Since yeast isn't so much made as caught, you need bait, your particular yeast mash recipe. Yeast makers also had favorite fishing spots, although Jim Beam famously made his on his back porch. When a captured yeast began to work, the maker would look for certain smells and other cues to judge if it was a keeper.
In honor of the one-year birthday of their micro-distillery Limestone Branch, Beam descendants Steve and Paul Beam will attempt to extract a sample from a yeast storage vessel, known as a dona jug, that was donated to the Oscar Getz Museum of Whiskey History in Bardstown by their uncle. “It just depends on if, or how well, my Uncle Walter (Toddy) Beam cleaned out that jug,” said Steve Beam.
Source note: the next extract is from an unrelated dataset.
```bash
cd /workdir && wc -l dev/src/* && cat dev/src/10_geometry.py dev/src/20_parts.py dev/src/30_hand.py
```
The public is welcome to watch. Just come to the Getz Museum next Thursday, 2/28, at about 11:00 AM.
Paul and Steve are descended from Minor Case Beam through his son, Guy. Both were master distillers and yeast makers. Their particular yeast strain has been lost for more than a hundred years. White Labs will analyze the sample and see if it's possible to duplicate the strain.
The next day, March 1 at noon, at their distillery in Lebanon, the Beam's will release their first barrel-aged product, MCB Revenge, a sugar shine aged in used bourbon barrels. The brothers will be on hand to sign bottles between noon and five.